Unidentified Speaker:

Can someone give an example of a successful initiative that included concerns for distributive justice from the get-go?


Robert Cook-Deegan:

Unless researchers build escape clauses into their licensing structures to ensure that there’s a plan for use/distribution in the developing world, distributive justice will not happen automatically. Universities should take responsibility for ensuring that such licensing clauses are built into the innovation apparatus. There are no successes yet because the projects and programs experimenting with these principles have not yet been carried through to completion.

[For a set of principles and protocols, see the Council for International Organizations of Medical Sciences Guidelines.

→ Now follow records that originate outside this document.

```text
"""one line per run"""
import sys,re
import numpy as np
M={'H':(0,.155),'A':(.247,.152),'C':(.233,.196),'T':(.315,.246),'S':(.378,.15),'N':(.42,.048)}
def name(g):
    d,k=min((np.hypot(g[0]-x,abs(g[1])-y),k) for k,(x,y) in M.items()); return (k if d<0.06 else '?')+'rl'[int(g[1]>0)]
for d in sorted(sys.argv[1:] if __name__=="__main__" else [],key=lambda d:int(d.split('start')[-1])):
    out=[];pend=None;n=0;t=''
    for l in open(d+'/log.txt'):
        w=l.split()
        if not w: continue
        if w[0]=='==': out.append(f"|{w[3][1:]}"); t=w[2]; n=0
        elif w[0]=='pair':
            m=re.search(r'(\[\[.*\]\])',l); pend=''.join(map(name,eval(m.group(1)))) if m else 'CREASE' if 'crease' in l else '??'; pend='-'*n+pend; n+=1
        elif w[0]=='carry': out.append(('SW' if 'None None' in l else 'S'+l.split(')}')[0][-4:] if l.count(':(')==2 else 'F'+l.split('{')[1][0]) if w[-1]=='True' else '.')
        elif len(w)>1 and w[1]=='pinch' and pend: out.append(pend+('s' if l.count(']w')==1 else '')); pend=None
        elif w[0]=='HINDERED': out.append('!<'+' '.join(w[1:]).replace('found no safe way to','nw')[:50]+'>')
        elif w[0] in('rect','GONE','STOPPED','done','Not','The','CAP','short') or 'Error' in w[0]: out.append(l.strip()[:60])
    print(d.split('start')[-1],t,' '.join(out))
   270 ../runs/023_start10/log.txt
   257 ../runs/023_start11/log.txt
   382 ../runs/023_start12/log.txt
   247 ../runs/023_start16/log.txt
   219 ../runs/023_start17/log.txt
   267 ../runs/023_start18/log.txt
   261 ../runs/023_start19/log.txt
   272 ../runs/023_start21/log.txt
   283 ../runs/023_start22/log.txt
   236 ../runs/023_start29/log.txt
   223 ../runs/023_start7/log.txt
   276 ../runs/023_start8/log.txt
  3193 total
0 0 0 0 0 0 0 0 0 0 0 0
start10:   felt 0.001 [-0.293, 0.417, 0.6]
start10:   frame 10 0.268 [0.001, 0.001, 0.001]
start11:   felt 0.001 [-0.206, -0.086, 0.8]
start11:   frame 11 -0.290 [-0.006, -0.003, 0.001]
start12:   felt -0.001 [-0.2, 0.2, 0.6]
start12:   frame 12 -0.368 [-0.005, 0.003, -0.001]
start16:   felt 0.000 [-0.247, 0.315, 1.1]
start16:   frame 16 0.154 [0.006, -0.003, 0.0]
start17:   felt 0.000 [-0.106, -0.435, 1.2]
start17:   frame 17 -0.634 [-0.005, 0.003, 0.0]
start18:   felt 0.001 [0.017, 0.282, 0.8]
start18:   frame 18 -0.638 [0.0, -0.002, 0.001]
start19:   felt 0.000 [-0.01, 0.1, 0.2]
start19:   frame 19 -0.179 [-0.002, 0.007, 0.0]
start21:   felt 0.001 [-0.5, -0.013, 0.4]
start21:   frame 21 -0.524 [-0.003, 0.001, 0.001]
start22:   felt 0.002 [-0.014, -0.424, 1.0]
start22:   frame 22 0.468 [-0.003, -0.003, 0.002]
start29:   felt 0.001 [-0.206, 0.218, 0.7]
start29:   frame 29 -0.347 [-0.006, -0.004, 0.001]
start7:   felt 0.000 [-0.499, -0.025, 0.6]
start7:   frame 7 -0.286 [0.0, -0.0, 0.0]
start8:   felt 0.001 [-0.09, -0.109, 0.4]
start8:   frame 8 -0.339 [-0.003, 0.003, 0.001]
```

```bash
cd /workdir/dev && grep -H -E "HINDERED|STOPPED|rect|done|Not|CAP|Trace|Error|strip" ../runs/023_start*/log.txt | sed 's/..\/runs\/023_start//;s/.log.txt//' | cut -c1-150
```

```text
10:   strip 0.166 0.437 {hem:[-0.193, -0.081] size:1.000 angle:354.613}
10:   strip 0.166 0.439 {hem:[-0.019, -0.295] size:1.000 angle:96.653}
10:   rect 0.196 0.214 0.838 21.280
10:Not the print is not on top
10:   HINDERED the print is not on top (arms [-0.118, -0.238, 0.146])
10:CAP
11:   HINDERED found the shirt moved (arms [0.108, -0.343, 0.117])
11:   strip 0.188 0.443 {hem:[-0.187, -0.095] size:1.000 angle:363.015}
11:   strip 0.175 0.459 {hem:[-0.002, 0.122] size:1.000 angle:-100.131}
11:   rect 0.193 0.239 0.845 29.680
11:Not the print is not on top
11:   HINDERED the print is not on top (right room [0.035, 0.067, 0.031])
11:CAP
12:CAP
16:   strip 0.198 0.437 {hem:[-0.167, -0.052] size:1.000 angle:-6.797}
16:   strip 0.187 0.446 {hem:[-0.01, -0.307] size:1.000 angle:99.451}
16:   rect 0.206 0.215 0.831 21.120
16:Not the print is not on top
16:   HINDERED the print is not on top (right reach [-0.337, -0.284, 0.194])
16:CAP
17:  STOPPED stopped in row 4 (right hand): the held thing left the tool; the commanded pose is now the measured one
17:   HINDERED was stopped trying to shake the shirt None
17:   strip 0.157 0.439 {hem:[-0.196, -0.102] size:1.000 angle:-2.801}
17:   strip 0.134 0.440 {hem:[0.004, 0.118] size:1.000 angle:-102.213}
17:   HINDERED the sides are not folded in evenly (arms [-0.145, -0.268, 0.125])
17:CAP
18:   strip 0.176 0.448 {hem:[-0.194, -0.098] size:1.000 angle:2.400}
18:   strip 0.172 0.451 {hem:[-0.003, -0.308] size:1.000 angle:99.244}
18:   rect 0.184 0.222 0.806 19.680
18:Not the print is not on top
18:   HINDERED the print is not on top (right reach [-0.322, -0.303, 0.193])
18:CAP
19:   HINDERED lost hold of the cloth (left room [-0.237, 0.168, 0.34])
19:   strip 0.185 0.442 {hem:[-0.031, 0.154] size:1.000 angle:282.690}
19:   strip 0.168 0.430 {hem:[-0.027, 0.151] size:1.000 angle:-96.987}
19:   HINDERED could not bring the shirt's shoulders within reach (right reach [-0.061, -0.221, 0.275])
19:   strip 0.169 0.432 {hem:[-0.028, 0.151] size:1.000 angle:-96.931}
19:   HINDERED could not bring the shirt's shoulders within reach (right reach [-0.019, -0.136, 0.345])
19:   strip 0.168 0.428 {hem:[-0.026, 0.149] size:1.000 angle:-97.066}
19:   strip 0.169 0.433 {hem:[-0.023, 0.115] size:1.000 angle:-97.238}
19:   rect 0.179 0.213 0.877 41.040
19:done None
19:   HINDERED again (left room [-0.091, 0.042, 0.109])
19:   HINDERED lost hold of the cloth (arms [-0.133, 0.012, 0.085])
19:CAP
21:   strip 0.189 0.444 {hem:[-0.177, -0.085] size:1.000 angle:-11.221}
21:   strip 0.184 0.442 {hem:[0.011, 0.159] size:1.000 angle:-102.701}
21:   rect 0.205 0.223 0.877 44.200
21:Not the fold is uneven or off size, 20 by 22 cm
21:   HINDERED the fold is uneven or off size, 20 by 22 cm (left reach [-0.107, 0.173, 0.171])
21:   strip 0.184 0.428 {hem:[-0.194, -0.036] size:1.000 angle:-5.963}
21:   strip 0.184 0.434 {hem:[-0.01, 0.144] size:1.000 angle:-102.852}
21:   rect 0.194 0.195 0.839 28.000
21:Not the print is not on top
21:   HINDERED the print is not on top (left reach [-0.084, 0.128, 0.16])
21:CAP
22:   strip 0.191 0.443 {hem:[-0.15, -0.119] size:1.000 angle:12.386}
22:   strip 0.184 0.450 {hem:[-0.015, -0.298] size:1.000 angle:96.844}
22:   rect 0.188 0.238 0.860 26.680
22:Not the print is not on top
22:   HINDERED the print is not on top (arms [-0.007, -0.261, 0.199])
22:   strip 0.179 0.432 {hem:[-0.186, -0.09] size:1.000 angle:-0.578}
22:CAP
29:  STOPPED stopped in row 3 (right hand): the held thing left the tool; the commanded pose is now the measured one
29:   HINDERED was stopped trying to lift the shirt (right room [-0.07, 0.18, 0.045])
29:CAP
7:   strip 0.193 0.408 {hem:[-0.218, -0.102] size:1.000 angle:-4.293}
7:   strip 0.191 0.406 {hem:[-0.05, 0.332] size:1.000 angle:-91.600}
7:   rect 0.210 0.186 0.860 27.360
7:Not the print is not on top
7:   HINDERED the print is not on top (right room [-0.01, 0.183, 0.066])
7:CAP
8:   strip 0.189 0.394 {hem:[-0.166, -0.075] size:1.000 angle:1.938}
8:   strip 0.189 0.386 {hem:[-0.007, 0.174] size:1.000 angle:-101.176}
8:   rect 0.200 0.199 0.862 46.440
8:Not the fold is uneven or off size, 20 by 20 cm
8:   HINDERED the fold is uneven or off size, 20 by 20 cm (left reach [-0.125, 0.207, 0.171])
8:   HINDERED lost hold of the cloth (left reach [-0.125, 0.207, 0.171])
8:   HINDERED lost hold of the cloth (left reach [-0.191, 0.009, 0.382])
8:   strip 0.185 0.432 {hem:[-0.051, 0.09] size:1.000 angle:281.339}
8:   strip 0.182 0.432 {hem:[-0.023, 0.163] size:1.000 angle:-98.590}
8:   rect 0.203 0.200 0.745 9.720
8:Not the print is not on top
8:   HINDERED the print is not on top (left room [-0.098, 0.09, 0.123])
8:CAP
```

See also the Stanford White Paper.]


Kaushik Sunderrajan:

Sunderrajan is interested in the construction of an opposition between community and humanity. Is there a way to build solidarity amongst differently dispossessed communities?


Cori Hayden:

There is a link between the rise of philanthropy and the emergence of benefit sharing as a new ethical principle. There is new recognition that communities should not participate in genomic initiatives unless they will receive something in return. Hayden suggests thinking seriously about the following questions: What kinds of politics of allocation, distribution, and access are thinkable here in the United States? How can we avoid universalizing U.S.-specific circumstances and values?


Maile Taualii:

Trust is a major issue for us as indigenous peoples; we know that most others are not thinking about our interests. Thus, a great deal of suspicion and scrutiny precedes a trust relationship with dominant groups. Indigenous communities do not yet have reasons to trust the “good will” of genomic projects. Many indigenous people still have serious and well-warranted fears about genetic initiatives and the threats these initiatives pose to the well-being of their communities and their ethnic identities. We want people to recognize the value of including marginalized native voices at the discussion table. Indigenous peoples come to the table already disadvantaged; the relationship is always and already unfair and unequal. Yet if you include and protect the group that is the most disadvantaged, this in some sense ensures protection and fairness for all.